Lorsque Lully dressa son orchestre, il en fit le premier de l'Europe pour la discipline et le rythme. Il fit travailler lui-même les chanteurs, les danseurs, et régla tout dans son théâtre jusqu'au plus petit détail.
Cette volonté organisatrice se manifeste également dans son œuvre. Le musicien qu'est Lully nous apparaît surtout comme une intelligence très ferme : il suit un système de composition très étroitement défini, se laisse peu de liberté dans l'inspiration et donne une part restreinte au sentiment.
Lecerf de La Viéville nous dit que Lully « allait se former sur les tons de la Champmeslé ». Son souci principal est, en effet, d'imiter autant que possible dans son chant la déclamation des grands acteurs du XVIIe siècle, qui s'appliquaient surtout à respecter scrupuleusement la prosodie. Aussi Lully a-t-il soin, non seulement de placer toujours une note longue sur une syllabe accentuée, une note courte sur une syllabe non accentuée, mais encore de marquer un arrêt à la césure et à la rime.
L'expression du sentiment est souvent faible chez Lully. Les plus heureux effets à ce point de vue sont tirés de la notation attentive des accents passionnés du discours, non de l'invention d'une ligne mélodique émouvante par elle-même. Mais, dans les moments les plus pathétiques, son chant se contente souvent d'être gracieux, et surtout noble et symétrique. Ici les traditions du ballet exercent une influence sur sa musique : les formes carrées et nettement rythmées de la danse se retrouvent partout dans ses airs.

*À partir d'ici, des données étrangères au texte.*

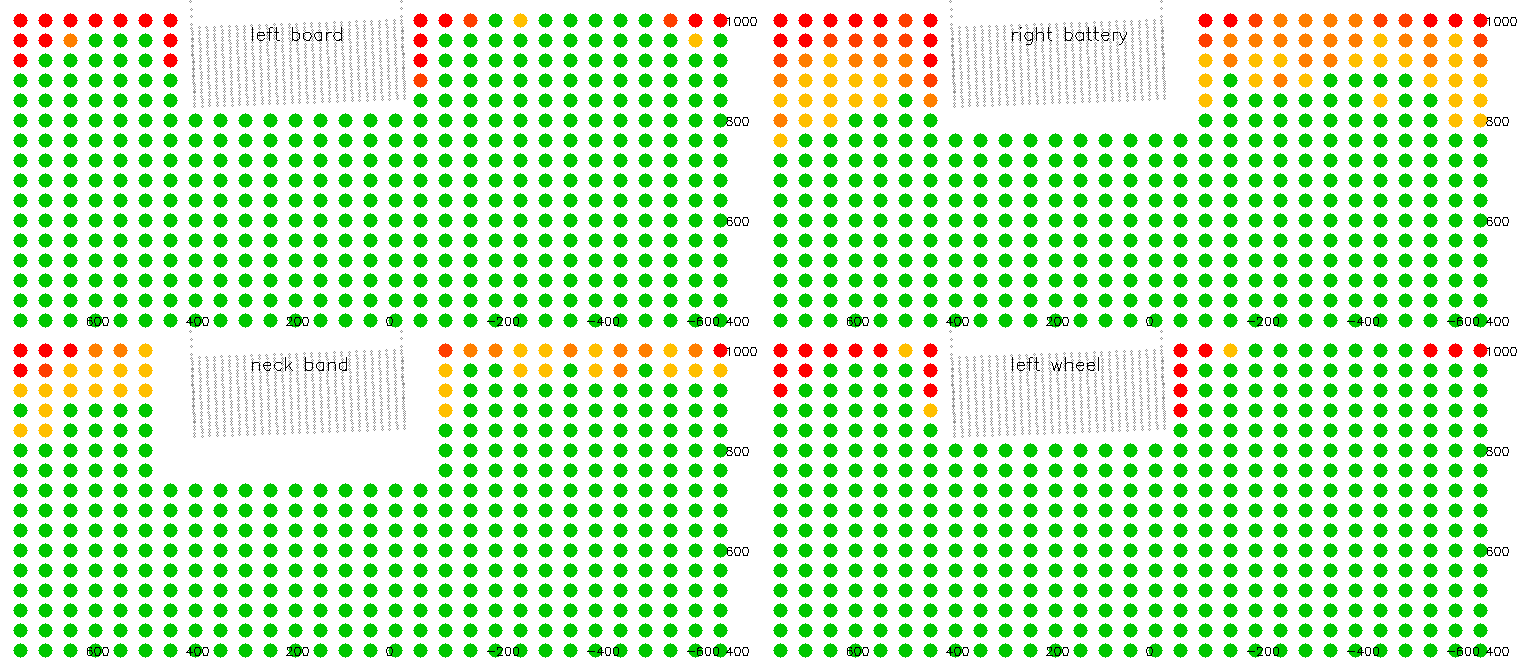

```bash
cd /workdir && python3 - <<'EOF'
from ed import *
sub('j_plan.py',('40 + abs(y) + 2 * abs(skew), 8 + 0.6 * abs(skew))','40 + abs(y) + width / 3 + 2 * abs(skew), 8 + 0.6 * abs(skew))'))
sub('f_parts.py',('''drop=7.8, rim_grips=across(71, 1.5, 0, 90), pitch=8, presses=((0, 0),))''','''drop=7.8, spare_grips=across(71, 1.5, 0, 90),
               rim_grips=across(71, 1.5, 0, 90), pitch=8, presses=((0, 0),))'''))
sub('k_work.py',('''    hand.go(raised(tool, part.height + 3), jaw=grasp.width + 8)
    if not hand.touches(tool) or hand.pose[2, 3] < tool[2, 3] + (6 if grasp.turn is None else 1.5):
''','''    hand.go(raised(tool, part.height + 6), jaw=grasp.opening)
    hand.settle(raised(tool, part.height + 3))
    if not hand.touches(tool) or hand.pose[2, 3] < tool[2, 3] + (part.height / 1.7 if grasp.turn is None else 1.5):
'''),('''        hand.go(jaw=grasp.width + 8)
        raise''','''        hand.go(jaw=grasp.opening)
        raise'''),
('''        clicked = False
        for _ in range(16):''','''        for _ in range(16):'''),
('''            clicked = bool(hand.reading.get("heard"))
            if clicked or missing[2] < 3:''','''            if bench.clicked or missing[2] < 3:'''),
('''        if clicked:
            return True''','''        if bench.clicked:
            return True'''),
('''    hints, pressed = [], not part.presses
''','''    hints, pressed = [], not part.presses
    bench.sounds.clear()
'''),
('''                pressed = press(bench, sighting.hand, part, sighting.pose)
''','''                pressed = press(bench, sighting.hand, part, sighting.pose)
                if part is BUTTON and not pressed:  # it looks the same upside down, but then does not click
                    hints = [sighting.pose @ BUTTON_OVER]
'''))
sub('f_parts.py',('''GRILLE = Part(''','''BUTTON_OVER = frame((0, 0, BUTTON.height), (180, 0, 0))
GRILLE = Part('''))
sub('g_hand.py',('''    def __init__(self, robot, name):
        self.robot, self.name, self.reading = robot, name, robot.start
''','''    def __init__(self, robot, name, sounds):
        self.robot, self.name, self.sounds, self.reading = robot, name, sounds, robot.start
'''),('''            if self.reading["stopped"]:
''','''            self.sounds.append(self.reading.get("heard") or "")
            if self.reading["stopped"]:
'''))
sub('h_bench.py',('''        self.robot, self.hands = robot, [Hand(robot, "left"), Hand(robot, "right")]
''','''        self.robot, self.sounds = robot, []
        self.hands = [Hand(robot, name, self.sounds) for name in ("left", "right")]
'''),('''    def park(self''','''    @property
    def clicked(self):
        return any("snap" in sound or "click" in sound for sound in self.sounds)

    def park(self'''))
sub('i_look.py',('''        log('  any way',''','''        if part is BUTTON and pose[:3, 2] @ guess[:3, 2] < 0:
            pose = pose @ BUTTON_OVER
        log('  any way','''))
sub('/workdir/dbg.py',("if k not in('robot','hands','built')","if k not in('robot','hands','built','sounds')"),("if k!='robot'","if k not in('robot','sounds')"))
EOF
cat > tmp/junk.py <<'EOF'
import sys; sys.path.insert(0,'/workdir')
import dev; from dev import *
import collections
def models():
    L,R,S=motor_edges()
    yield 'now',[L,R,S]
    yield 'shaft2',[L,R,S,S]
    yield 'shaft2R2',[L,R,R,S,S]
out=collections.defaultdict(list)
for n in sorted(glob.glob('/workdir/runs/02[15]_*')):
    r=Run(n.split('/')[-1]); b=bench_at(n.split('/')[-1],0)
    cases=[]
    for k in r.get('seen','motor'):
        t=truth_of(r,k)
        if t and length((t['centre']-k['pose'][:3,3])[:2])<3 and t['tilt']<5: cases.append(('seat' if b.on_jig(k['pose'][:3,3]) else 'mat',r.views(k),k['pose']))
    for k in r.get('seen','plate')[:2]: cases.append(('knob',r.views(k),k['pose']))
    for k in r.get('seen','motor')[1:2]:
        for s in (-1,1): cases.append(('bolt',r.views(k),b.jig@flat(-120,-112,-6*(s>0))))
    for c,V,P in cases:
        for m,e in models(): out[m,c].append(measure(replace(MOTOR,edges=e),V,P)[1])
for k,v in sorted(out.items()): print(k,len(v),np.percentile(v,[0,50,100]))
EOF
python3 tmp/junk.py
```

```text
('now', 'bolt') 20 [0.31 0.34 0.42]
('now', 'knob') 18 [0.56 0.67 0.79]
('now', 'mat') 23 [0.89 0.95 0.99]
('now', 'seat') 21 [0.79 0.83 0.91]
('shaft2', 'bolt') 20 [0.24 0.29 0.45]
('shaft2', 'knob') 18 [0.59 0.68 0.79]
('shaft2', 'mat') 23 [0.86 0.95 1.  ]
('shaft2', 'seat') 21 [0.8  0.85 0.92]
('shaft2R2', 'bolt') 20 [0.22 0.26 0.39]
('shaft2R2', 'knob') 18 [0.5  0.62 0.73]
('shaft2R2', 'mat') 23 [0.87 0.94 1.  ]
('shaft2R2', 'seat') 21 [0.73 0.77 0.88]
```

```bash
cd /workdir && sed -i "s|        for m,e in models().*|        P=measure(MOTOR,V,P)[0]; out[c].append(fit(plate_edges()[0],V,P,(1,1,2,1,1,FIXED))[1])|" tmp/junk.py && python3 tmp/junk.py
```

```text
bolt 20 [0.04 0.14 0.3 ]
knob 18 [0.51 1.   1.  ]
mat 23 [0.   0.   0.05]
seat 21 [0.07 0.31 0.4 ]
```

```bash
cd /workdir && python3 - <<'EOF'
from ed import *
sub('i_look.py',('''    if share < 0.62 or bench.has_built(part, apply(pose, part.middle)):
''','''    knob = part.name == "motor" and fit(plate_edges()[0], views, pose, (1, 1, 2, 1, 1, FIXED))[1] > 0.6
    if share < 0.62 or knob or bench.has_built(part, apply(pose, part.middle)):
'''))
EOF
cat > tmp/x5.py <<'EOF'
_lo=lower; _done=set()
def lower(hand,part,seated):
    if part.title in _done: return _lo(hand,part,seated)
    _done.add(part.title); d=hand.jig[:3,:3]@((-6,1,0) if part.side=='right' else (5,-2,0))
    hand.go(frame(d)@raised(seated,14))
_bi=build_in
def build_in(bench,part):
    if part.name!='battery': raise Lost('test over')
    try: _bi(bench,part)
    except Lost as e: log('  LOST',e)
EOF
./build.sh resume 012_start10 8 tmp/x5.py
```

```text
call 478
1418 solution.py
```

Mais où Lully excelle, c'est dans la musique descriptive : et c'est encore le fait d'un artiste plutôt intellectuel. Son air du sommeil dans Armide, par exemple, est un pur chef-d'œuvre. Cependant Lully n'est pas coloriste : il n'a que le dessin. Il ne s'intéresse pas au détail de l'harmonisation et de l'orchestration. La partie de chant une fois trouvée, le reste n'est que du remplissage ; il écrit la basse et la fait réaliser par ses élèves. En cela, du reste, il est bien de son temps. Il lui suffit d'avoir constitué une fois pour toutes en un système bien défini les éléments de son harmonisation et de son orchestration.